The historical record is clear. Henry Ford was the world's first systematic
lean thinker. His mind naturally focused on the value creation process
rather than assets or organizations. And he was the first to see in his
mind's eye the flow of value from start to finish, from concept to launch
and from raw material to customer. In addition, Ford was history's most
ferocious enemy of waste. (Except, possibly, Taiichi Ohno at Toyota who
claimed that he learned what to do from reading Henry Ford's books.) Ford
relentlessly emphasized the need to analyze every step in every process
to see if it created value before finding a way to do it better. Otherwise
the step should be eliminated. (This was Ford's greatest criticism of
Fredrick Taylor and Scientific Management.

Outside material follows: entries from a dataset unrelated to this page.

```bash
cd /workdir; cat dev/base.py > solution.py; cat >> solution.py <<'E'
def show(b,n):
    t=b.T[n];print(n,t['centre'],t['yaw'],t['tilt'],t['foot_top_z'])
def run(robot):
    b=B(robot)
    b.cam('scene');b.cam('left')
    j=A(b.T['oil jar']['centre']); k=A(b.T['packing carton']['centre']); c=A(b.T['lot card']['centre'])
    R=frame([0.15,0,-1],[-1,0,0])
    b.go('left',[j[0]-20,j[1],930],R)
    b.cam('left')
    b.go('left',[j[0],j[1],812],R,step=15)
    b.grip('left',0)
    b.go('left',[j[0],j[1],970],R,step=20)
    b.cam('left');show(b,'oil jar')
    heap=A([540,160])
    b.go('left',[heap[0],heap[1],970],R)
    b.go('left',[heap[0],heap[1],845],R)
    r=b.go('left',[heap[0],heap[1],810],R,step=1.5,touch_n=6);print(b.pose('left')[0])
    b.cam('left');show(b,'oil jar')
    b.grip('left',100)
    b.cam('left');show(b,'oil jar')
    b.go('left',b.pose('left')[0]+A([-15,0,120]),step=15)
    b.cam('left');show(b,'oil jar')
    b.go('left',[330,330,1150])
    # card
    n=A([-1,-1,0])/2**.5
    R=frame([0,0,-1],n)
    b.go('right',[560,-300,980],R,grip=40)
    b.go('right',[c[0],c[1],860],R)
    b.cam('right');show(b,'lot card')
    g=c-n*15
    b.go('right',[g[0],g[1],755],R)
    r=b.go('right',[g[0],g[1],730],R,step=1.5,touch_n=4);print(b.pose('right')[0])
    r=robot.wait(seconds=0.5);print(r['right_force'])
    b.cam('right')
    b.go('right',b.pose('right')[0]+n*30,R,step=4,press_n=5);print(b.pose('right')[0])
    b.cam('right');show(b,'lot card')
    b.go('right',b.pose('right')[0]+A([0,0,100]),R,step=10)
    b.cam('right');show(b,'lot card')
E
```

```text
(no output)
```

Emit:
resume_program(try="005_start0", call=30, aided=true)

Why, asked Ford, was Taylor
obsessed with getting people to work harder and more efficiently to do
things that actually didn't need to be done if the work was organized
in the right sequence and location?) Then, when the wasteful steps had
been eliminated, it was time to put the rest in continuous flow. Equally
remarkable, Ford had designed his Model T in only three months in one
large room with a small group of engineers under his direct oversight.
This surely was a high point in lean practice for decades to come. Then
it gradually fell apart. Ford's span of management control at Highland
Park had been remarkably broad because he could easily take a walk to
see the condition of every process, in design, assembly, and fabrication.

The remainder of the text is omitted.